The driving factors are roughly divided into three categories: (1) Regional policy. The regional policy covers high-tech zone policies and special economic zone policies [19,20]. The local government integrates resources according to regional characteristics and strengthens the input–output ratio of unit land area. However, the regional policy sometimes has negative effects. “Land finance” has been proved to have a direct impact from improvement to inhibition on ULGUE, producing a spatial spillover effect, and the long-term effect is more obvious than the short-term effect [21]. (2) Industry cluster. In the industry cluster process, two results of a cluster economy and cluster diseconomy emerge. In the process of an industry cluster, there will be two results, namely an agglomeration economy and agglomeration diseconomy, which will have positive and negative impacts on ULGUE. The cluster economy can be understood by Jacobs’ externality theory [22], namely that the integrated development of different industries produces the knowledge spillover effect and innovation effect, which not only improve the productivity of enterprises but also promote the economic benefits of land. The cluster diseconomy means that based on the premise of scarcity regarding land resources, an excessive industry cluster will lead to problems, such as a rise in the land use costs of enterprises and a decline in ecological environment quality, resulting in a simultaneous reduction in land economic benefits and environmental benefits [23]. (3) Social development. The existing studies have shown that population migration, urbanization, and regional economic integration are closely related to ULGUE [24,25,26,27]. In addition, urban infrastructure construction will also have a significant impact on ULGUE [28,29]. For example, the research of Xiao et al. [29] shows that urban roads can effectively attract and accelerate factors flow, optimize the land use model, and improve ULGUE.

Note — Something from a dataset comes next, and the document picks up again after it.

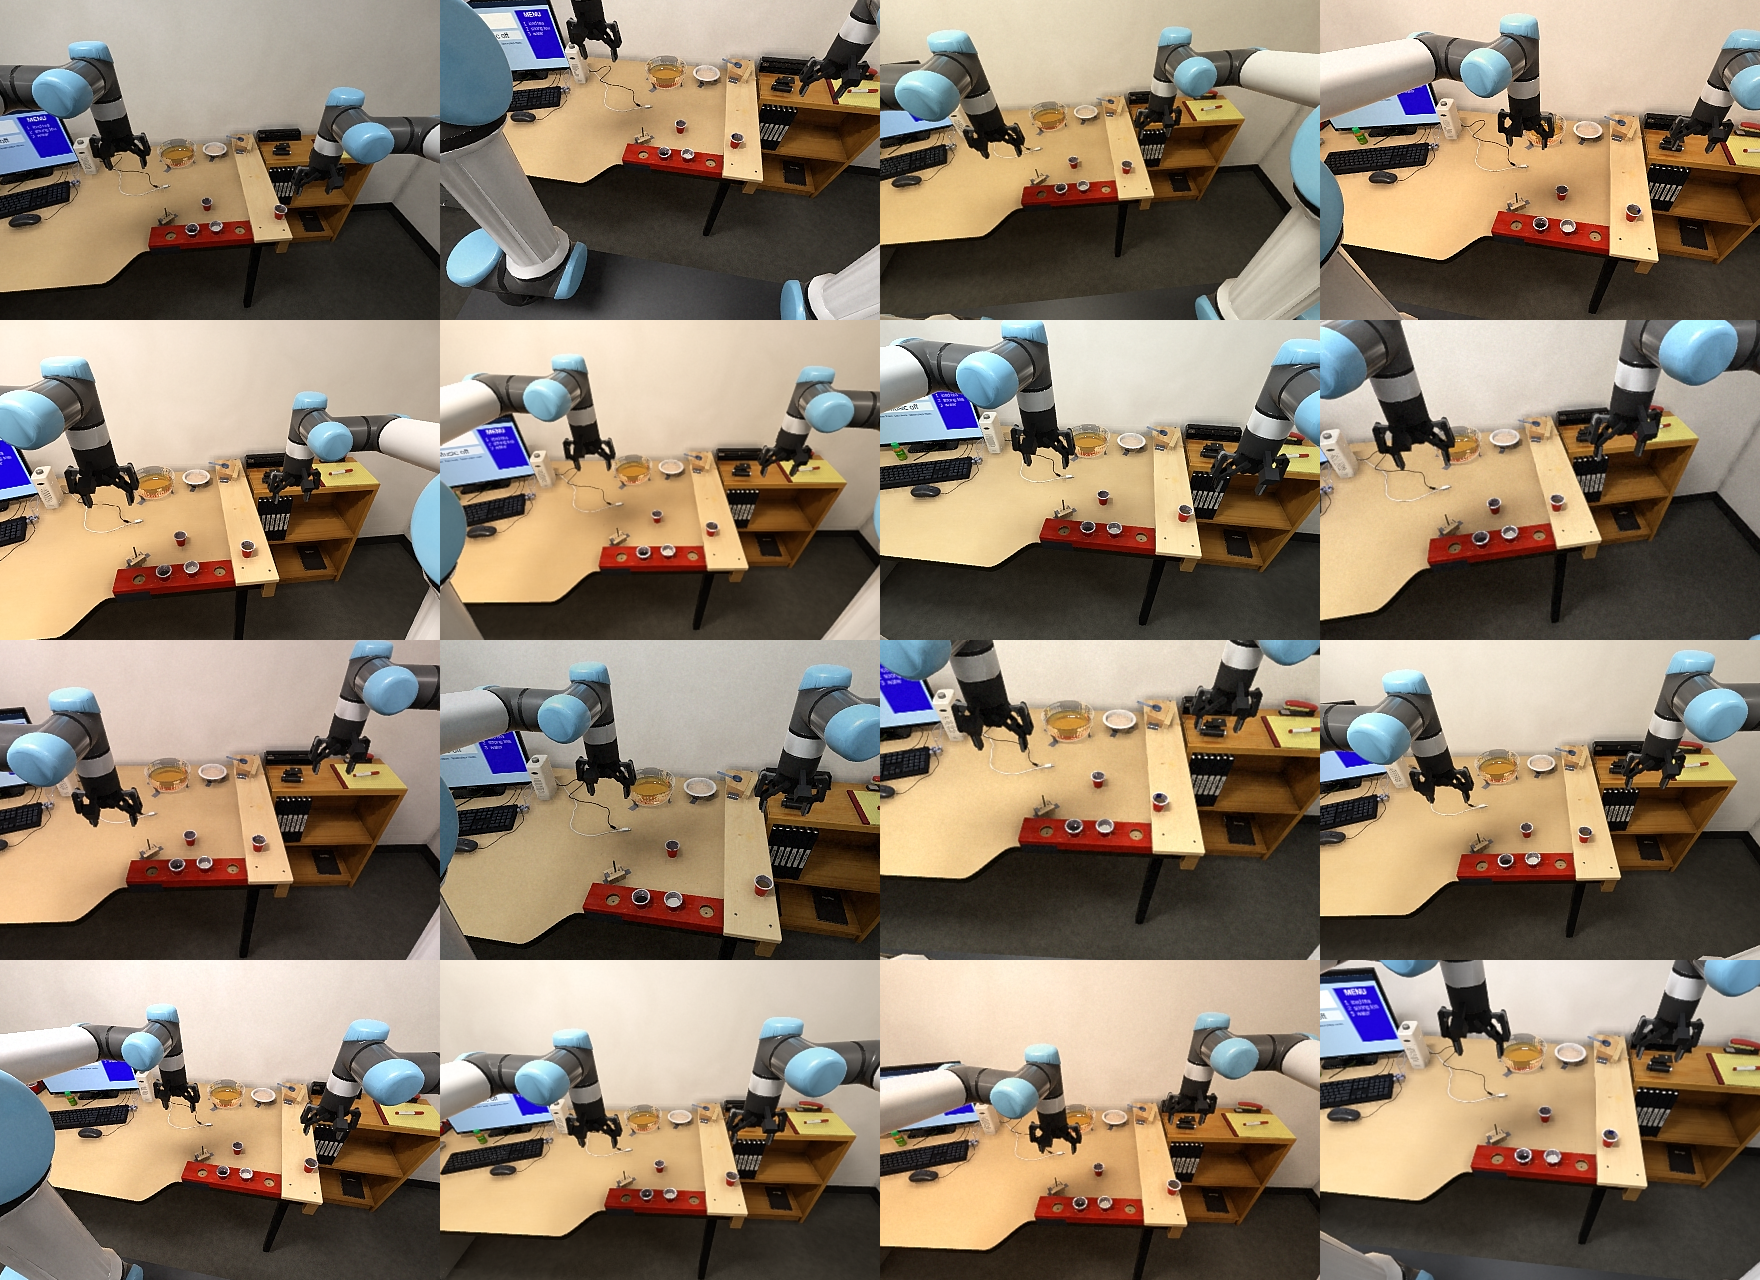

3. Effect Mechanism Analysis

As a basic human value, environmental protection has been recognized by the whole of society; therefore, it has become one of the basic political goals of government. The implementation of a low-carbon pilot policy can not only directly affect ULGUE through “emission reduction” and “greening”, it also indirectly affects ULGUE through technological and structural changes. In order to fully reveal the influence mechanism of low-carbon pilot projects on ULGUE, the direct effect and indirect effect will be analyzed below.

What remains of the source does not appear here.